Women’S Work-Release Program Gets New Director Alice Watts Replaces Darlene Compton, Who Helped Establish The Eleanor Chase Center
Another Spokane woman has been named director of the state work-release program for women.
Today, Alice Watts takes over the Eleanor Chase House and two other Department of Corrections programs housed there.
Watts replaces Darlene Compton, who retired Friday after 30 years with the department.
“It’s like women standing on women’s shoulders,” Watts said. “I’m going to continue what she’s built.”
The work-release center at 427 W. Seventh houses up to 55 female offenders serving the last six months of their state prison sentence or the last year of a county jail sentence.
Watts will also supervise the Day Reporting Center, where offenders living in the community are more closely monitored. Finally, she will oversee offender work crews that are completing community service by cleaning highways and working for such nonprofit agencies as Habitat for Humanity and the Spokane Food Bank.

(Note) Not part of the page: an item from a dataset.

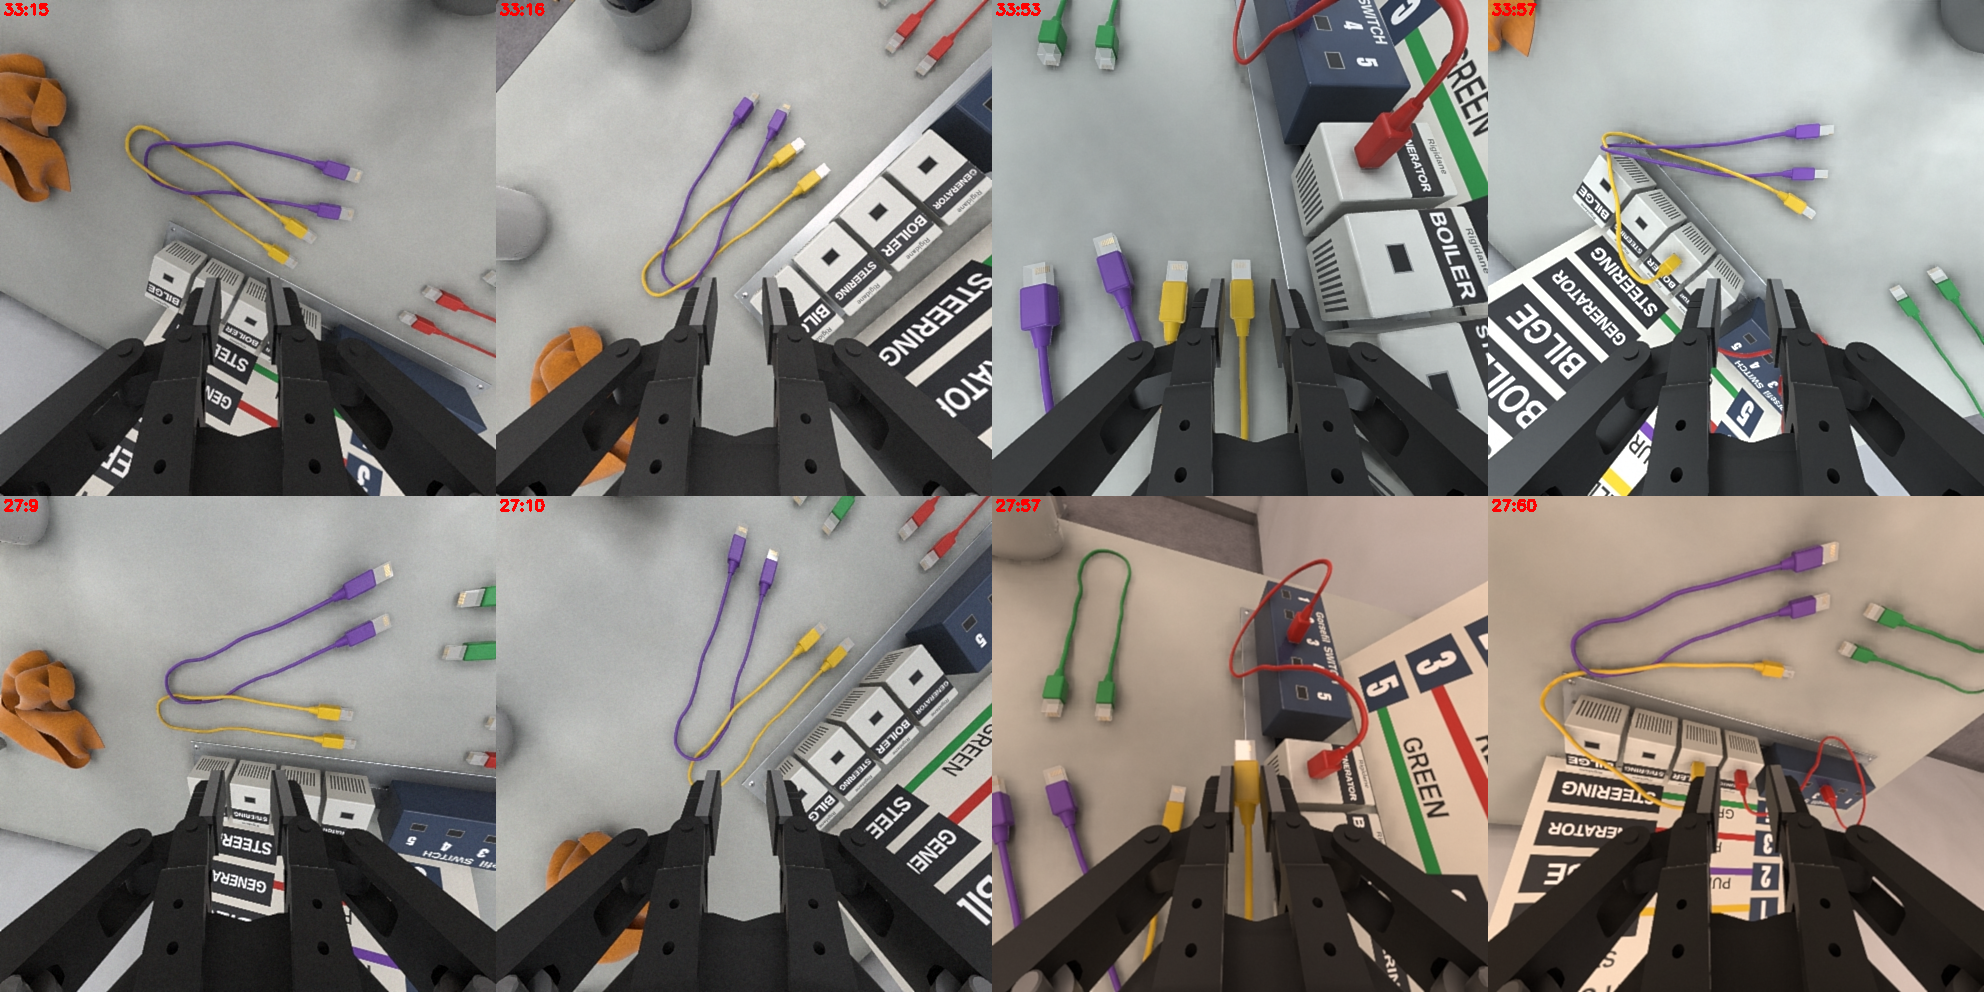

Compton, one of the pioneering women in the Department of Corrections, helped establish and has directed the Eleanor Chase center since it opened in 1993. Last year it became the first site in the state with a residential parenting program. Four babies and toddlers have moved into the facility under the program. The goal is to allow new mothers to bond with their children and keep them out of foster care while the mothers are incarcerated.
Compton is leaving her job, but not her work. She plans to volunteer for the Center for Justice, a private, nonprofit law firm downtown.
Watts was born and raised in Spokane and graduated from Marycliff High School. She attended University College, Galway, in Galway, Ireland, and Eastern Washington University, where she earned a degree in history.
When her second son was in second grade 15 years ago, she started with the department as a part-time clerk typist and worked her way up to become a community corrections officer. She has supervised sex offenders, worked at Pine Lodge Pre-release in Medical Lake and was the lone state corrections officer in Lincoln County.
Most recently, she was a regional program manager specialist and correctional manager. Watts is the younger sister of Spokane County Superior Court Judge Kathleen O’Connor.